# Absence of long-term structural and functional cardiac abnormalities on multimodality imaging in a multi-ethnic group of COVID-19 survivors from the early stage of the pandemic

**Authors:** Lorenzo R Sewanan, Marco R Di Tullio, Andrew F Laine, Belinda D’Souza, Jay Leb, Alexander Mironov, Ahsan Khan, Dylan E Stanger, Elisa E Konofagou, Rochelle L Goldsmith, Sachin R Jambawalikar, Cole B Hirschfeld, Michelle Castillo, Kathleen J Durkin, Stephen Dashnaw, J Thomas Vaughan, Andrew J Einstein

PMC · DOI: 10.1093/ehjimp/qyad034 · European Heart Journal. Imaging Methods and Practice · 2023-10-26

## TL;DR

This study found no long-term heart damage in a diverse group of people who survived early-stage COVID-19.

## Contribution

The study provides evidence that early-stage COVID-19 does not cause lasting cardiac abnormalities in a multi-ethnic survivor cohort.

## Key findings

- No differences in echocardiographic measures of heart structure and function between survivors and controls.
- CMR showed no significant differences in tissue structure or inflammation markers in survivors.
- Results were consistent regardless of hospitalization status during initial infection.

## Abstract

Many patients with coronavirus disease-2019 (COVID-19), particularly from the pandemic’s early phase, have been reported to have evidence of cardiac injury such as cardiac symptoms, troponinaemia, or imaging or ECG abnormalities during their acute course. Cardiac magnetic resonance (CMR) and transthoracic echocardiography (TTE) have been widely used to assess cardiac function and structure and characterize myocardial tissue during COVID-19 with report of numerous abnormalities. Overall, findings have varied, and long-term impact of COVID-19 on the heart needs further elucidation.

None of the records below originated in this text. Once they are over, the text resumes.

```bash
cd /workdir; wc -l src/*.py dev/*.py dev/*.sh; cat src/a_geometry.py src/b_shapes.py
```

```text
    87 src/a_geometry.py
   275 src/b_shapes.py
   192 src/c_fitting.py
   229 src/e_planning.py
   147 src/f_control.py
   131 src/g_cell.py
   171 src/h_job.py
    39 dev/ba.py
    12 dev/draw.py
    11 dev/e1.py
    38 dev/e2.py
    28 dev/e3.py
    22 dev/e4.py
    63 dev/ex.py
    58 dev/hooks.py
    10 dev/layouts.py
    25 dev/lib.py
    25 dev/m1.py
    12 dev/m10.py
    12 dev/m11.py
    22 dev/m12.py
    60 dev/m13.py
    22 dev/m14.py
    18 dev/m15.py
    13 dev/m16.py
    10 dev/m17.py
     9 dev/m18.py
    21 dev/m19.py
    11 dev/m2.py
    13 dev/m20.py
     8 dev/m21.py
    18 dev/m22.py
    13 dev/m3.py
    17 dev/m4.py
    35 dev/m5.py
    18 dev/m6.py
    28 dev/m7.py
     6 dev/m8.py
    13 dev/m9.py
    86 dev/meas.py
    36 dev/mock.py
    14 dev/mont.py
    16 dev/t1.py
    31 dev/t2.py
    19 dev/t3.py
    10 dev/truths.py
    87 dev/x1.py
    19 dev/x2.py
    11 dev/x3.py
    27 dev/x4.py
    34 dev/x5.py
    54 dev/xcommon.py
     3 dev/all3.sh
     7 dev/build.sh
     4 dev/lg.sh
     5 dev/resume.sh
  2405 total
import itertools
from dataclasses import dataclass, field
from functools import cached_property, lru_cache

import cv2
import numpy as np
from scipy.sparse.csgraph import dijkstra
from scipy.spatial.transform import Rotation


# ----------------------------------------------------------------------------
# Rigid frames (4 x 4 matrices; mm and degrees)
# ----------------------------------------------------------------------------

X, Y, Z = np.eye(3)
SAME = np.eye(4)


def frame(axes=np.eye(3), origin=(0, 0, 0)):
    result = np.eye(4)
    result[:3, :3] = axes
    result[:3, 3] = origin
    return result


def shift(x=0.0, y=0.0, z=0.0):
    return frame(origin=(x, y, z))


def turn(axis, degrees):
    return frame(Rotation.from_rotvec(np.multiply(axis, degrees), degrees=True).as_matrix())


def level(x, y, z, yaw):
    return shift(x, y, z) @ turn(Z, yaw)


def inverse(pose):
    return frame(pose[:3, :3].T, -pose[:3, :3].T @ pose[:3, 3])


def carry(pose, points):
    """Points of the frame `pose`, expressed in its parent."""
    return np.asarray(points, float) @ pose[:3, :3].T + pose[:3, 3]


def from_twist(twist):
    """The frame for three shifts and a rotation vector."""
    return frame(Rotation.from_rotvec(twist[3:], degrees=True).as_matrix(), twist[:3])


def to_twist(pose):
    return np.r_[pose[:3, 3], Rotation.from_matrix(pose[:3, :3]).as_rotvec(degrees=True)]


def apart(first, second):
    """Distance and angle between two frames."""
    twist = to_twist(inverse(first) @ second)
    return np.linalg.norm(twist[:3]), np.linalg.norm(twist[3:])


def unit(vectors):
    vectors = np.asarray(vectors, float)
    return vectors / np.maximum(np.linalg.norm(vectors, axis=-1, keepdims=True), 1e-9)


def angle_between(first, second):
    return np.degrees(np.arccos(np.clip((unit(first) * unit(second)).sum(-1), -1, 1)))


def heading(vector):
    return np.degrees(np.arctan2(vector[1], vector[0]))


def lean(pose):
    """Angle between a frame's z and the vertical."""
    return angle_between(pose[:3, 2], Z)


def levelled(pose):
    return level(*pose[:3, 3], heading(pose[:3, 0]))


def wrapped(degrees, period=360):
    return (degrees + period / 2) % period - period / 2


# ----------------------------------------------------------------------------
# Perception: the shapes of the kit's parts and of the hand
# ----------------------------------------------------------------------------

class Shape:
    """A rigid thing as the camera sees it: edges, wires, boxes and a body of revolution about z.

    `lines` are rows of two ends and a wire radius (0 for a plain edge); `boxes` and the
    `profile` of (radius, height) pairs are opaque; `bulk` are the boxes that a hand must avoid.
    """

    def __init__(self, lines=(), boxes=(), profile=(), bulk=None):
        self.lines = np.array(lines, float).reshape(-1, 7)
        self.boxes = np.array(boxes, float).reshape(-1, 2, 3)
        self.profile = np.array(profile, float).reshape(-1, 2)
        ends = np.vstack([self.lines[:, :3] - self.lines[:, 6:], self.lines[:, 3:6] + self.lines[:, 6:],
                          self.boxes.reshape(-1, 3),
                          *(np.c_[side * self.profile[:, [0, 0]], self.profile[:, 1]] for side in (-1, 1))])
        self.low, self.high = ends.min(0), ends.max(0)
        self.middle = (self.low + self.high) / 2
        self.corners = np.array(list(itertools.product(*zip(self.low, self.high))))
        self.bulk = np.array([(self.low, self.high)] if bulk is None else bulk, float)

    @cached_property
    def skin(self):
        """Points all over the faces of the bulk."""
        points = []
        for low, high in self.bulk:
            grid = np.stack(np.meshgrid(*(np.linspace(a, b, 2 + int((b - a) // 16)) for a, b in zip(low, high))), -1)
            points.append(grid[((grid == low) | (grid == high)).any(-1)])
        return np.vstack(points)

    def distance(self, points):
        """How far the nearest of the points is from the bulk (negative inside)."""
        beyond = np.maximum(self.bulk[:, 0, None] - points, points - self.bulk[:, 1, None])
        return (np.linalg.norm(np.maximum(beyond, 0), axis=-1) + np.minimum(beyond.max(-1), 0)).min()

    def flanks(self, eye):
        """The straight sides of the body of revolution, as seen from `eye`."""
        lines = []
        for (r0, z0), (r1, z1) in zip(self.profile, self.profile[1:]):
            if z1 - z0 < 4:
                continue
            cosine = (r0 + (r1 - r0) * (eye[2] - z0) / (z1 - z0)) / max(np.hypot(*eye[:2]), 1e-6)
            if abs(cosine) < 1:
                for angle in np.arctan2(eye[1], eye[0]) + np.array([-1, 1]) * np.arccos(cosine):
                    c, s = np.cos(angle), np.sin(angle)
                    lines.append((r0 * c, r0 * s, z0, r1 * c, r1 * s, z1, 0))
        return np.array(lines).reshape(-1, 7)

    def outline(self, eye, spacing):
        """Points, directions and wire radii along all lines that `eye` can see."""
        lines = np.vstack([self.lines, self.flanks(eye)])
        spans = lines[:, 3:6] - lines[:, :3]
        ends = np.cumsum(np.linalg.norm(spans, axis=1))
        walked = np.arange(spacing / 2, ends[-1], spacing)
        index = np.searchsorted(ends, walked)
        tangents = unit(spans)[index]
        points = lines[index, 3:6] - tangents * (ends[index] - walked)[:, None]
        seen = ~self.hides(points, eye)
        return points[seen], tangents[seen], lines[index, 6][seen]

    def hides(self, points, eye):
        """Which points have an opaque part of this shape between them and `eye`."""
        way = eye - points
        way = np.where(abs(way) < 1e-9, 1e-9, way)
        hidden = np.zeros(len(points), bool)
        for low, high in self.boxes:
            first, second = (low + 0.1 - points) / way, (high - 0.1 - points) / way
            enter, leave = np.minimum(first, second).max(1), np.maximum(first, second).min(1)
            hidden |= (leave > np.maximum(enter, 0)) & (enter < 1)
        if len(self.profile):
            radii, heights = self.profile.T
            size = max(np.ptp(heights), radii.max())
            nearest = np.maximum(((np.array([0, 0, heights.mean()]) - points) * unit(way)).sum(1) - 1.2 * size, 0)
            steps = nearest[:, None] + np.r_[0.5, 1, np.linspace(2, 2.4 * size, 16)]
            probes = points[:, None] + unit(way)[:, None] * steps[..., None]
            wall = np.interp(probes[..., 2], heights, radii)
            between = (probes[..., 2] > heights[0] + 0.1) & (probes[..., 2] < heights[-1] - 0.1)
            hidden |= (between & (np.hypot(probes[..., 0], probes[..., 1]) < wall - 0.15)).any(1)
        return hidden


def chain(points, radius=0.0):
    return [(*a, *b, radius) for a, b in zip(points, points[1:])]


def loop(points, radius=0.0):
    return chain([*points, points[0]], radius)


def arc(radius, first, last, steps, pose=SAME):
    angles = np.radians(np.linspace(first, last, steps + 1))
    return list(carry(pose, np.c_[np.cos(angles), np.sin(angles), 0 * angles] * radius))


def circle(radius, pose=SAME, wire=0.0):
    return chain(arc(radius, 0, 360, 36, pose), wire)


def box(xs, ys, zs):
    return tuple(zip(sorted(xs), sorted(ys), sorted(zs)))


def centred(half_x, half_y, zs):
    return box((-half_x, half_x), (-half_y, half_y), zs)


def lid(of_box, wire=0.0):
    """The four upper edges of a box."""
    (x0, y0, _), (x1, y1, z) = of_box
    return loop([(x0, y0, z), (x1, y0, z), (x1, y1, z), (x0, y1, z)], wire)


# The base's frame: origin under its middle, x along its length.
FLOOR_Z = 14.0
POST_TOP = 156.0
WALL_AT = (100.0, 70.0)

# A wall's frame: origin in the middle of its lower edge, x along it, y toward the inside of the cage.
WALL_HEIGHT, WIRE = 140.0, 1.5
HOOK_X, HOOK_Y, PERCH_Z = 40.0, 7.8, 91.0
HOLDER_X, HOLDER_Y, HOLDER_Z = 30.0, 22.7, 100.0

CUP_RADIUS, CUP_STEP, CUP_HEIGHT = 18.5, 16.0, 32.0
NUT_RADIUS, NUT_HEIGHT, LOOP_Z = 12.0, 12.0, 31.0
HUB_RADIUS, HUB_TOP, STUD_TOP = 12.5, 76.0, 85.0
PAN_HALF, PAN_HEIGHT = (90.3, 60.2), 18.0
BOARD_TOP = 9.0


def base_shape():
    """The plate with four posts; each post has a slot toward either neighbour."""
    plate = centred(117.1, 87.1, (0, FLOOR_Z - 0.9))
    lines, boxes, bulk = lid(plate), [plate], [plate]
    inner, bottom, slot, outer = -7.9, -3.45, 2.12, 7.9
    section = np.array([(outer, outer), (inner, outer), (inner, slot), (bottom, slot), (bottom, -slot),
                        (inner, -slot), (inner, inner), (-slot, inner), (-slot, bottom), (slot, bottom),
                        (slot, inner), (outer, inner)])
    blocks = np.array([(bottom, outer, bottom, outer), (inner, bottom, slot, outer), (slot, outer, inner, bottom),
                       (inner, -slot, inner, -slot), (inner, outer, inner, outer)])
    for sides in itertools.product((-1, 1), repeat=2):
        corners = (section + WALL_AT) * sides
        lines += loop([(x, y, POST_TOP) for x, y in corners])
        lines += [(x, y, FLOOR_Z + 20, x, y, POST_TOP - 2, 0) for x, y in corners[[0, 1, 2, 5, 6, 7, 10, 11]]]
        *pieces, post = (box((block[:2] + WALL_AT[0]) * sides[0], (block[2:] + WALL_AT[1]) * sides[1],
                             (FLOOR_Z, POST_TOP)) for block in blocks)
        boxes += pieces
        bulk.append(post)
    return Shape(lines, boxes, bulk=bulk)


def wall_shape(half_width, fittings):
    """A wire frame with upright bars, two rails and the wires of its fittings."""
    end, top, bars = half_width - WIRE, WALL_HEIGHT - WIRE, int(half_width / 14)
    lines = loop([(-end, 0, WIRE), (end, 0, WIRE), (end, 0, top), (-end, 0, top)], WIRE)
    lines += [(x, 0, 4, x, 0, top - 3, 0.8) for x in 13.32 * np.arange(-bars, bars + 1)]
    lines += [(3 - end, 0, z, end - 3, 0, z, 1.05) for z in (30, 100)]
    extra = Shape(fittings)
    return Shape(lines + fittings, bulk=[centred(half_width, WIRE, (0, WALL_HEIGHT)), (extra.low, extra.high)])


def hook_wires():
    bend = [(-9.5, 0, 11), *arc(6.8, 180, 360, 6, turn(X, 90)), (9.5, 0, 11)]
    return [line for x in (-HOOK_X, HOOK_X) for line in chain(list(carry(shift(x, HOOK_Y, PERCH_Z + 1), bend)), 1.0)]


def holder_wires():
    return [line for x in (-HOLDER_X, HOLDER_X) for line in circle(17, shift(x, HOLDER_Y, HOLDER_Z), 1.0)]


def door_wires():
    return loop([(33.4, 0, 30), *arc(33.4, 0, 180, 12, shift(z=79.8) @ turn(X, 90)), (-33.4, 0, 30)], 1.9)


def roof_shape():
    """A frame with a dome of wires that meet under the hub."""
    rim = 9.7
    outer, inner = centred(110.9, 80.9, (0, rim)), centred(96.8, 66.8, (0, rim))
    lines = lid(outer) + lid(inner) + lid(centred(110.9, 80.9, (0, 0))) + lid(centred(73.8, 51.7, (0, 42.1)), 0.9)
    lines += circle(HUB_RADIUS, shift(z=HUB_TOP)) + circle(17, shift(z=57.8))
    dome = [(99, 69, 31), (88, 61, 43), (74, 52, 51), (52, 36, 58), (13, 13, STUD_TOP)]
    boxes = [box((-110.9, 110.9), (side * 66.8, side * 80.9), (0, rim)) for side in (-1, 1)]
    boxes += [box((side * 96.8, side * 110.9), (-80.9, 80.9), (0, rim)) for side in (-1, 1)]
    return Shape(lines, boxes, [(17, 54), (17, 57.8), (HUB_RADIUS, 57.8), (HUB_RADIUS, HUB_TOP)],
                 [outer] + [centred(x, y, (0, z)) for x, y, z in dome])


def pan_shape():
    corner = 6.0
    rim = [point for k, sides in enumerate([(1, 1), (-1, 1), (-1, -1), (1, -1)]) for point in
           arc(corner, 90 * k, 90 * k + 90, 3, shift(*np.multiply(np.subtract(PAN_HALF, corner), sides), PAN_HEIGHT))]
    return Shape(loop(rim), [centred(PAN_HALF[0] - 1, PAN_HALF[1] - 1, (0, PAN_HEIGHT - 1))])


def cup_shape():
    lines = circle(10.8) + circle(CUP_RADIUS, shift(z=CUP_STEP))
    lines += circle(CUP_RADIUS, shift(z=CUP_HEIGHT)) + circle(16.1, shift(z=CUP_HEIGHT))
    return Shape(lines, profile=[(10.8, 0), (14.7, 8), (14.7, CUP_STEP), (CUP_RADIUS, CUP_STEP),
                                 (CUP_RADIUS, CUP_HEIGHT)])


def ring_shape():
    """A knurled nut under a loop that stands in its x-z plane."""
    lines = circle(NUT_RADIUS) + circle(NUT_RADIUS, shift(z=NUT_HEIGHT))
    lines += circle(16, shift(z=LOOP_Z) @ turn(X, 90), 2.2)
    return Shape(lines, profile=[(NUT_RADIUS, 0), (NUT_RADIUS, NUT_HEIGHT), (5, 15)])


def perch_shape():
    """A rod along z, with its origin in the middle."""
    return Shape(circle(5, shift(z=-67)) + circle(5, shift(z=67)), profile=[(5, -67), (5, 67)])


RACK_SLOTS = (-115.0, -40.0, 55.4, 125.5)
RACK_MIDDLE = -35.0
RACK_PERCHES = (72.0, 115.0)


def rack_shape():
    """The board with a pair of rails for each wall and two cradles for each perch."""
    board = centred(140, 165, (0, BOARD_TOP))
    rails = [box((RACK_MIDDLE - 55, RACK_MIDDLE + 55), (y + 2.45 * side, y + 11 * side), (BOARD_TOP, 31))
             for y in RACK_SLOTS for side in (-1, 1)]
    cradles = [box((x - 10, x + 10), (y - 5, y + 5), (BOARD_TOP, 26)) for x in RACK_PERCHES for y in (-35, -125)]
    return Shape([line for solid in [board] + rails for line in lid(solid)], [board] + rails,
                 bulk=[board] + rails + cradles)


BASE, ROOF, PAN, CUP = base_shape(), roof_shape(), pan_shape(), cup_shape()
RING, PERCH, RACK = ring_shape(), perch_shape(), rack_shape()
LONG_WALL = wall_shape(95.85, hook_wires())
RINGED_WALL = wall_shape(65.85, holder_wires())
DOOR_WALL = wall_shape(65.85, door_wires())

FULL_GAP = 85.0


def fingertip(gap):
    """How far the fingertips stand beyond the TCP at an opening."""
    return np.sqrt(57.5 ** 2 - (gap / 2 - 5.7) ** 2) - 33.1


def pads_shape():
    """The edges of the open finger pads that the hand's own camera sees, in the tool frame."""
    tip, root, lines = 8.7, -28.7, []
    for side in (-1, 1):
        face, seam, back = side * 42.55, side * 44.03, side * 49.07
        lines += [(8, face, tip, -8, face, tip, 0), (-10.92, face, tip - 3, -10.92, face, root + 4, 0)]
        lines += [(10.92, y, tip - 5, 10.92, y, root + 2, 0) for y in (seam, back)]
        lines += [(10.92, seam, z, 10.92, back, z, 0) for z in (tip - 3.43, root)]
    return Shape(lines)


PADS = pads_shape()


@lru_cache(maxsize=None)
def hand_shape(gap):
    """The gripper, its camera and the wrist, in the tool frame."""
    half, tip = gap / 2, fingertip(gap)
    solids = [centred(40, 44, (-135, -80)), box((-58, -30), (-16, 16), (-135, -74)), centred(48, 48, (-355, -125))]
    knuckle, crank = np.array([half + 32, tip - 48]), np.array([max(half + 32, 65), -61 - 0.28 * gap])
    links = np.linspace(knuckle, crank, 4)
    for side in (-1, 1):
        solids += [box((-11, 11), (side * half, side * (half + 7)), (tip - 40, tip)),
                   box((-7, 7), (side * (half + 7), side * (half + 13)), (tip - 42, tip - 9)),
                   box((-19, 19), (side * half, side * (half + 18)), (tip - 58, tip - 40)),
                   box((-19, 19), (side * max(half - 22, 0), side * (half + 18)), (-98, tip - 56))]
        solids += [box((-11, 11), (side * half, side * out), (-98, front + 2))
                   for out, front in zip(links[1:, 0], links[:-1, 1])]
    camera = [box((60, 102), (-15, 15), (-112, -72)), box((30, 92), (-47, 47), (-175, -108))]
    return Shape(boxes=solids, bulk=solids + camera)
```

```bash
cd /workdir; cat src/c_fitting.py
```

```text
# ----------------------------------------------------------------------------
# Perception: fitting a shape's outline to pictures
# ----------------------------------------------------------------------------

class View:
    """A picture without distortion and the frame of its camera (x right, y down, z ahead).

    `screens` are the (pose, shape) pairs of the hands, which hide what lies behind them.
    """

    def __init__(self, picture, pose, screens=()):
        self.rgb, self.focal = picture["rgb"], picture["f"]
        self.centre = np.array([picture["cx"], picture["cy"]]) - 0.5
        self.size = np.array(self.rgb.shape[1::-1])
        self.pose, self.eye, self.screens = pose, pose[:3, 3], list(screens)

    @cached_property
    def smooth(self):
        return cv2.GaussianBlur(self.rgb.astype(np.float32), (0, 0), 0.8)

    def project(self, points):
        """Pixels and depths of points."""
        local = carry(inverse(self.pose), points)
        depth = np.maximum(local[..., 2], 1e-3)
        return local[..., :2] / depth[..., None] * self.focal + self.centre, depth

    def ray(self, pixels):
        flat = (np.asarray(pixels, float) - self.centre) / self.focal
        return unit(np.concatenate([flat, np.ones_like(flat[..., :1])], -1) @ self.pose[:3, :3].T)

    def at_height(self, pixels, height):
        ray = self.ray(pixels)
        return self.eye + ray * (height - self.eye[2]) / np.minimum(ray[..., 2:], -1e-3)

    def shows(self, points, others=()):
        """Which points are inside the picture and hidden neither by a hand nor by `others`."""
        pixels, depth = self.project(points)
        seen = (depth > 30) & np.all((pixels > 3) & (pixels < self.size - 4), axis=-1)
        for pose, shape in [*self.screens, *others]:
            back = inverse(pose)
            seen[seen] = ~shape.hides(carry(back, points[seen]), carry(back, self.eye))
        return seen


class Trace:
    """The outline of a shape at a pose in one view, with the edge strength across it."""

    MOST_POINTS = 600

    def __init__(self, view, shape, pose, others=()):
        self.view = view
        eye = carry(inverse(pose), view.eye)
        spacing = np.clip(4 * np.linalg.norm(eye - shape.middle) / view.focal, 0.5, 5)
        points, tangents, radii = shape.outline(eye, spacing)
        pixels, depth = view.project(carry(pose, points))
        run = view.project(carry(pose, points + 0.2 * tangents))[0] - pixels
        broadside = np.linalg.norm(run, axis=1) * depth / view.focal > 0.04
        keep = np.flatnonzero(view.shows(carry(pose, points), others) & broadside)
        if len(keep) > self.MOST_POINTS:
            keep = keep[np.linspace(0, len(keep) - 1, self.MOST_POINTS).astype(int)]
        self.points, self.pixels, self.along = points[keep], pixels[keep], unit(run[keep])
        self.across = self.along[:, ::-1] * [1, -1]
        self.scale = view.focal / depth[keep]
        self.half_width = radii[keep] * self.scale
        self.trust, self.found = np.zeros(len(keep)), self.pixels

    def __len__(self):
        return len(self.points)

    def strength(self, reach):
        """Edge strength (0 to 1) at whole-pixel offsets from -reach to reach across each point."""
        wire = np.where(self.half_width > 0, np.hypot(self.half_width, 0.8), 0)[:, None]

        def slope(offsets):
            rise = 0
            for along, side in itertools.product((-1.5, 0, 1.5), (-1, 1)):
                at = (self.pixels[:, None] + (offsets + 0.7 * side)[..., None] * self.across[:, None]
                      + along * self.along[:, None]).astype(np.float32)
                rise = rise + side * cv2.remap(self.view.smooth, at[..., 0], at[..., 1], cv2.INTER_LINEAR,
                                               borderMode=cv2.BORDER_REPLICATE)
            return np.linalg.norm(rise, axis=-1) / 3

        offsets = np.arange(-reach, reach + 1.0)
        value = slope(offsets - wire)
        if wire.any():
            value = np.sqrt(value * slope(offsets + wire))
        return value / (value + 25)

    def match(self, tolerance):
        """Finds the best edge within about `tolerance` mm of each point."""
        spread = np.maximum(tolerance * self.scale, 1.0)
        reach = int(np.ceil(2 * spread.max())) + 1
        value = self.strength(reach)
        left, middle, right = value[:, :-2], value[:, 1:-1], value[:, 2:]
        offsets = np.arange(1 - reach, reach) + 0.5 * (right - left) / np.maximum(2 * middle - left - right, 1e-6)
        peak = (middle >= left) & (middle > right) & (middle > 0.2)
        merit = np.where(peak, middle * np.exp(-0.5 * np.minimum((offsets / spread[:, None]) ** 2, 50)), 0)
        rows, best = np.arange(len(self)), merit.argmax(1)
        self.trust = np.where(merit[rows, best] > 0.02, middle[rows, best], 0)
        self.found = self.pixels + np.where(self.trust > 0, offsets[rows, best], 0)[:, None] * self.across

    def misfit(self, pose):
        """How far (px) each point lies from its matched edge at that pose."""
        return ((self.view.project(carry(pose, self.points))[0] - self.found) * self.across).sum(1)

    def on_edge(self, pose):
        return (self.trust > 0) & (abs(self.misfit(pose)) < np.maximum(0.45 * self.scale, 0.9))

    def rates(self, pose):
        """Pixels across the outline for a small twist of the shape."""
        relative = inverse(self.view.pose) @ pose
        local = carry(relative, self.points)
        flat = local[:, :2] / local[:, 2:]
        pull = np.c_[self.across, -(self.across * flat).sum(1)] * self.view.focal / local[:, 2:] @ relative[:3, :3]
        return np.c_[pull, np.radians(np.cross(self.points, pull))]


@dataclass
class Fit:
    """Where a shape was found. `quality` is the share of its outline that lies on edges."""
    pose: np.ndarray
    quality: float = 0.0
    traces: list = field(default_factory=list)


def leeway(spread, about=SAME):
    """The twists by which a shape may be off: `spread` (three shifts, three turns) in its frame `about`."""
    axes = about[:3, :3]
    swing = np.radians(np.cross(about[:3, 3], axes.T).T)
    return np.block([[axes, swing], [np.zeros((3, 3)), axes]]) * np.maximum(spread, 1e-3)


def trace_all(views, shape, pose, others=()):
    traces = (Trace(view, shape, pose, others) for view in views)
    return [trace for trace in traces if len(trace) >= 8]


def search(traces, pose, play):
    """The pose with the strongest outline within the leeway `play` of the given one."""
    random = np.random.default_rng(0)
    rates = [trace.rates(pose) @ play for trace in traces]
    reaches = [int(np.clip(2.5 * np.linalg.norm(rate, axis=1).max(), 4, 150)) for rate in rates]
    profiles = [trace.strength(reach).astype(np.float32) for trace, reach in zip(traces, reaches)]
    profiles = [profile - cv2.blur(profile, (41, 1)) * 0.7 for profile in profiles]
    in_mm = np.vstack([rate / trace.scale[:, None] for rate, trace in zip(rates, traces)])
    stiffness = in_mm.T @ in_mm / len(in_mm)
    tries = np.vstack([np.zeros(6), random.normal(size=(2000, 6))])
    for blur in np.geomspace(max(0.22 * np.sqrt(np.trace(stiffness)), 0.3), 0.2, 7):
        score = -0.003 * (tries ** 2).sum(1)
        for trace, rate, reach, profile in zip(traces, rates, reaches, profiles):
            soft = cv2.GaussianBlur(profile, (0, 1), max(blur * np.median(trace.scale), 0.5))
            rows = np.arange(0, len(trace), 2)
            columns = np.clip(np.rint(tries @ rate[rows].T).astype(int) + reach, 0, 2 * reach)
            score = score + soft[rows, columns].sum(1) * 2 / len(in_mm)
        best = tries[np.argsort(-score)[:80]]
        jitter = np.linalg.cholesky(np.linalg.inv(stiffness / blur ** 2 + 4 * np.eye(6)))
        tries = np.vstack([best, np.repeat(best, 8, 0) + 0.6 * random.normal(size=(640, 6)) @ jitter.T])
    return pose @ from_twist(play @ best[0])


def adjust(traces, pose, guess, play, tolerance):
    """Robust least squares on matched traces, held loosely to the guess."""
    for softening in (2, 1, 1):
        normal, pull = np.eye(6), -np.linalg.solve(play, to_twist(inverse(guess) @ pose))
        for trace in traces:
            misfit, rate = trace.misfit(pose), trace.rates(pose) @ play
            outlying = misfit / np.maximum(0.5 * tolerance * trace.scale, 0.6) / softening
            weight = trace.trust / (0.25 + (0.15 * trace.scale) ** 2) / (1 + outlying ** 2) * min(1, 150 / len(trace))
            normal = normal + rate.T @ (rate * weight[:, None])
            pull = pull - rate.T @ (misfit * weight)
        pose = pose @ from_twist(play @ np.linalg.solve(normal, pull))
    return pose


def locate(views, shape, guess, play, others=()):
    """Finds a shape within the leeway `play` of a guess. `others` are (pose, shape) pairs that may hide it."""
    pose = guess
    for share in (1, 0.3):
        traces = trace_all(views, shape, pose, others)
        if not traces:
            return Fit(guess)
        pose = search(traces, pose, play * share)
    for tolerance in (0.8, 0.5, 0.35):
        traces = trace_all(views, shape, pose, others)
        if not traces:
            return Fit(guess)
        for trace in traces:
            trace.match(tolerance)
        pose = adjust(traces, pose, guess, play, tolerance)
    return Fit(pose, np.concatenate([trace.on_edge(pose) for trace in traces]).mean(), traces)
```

We performed TTE and 3 T CMR in survivors of the initial stage of the pandemic without pre-existing cardiac disease and matched controls at long-term follow-up a median of 308 days after initial infection. Study population consisted of 40 COVID-19 survivors (50% female, 28% Black, and 48% Hispanic) and 12 controls of similar age, sex, and race-ethnicity distribution; 35% had been hospitalized with 28% intubated. We found no difference in echocardiographic characteristics including measures of left and right ventricular structure and systolic function, valvular abnormalities, or diastolic function. Using CMR, we also found no differences in measures of left and right ventricular structure and function and additionally found no significant differences in parameters of tissue structure including T1, T2, extracellular volume mapping, and late gadolinium enhancement. With analysis stratified by patient hospitalization status as an indicator of COVID-19 severity, no differences were uncovered.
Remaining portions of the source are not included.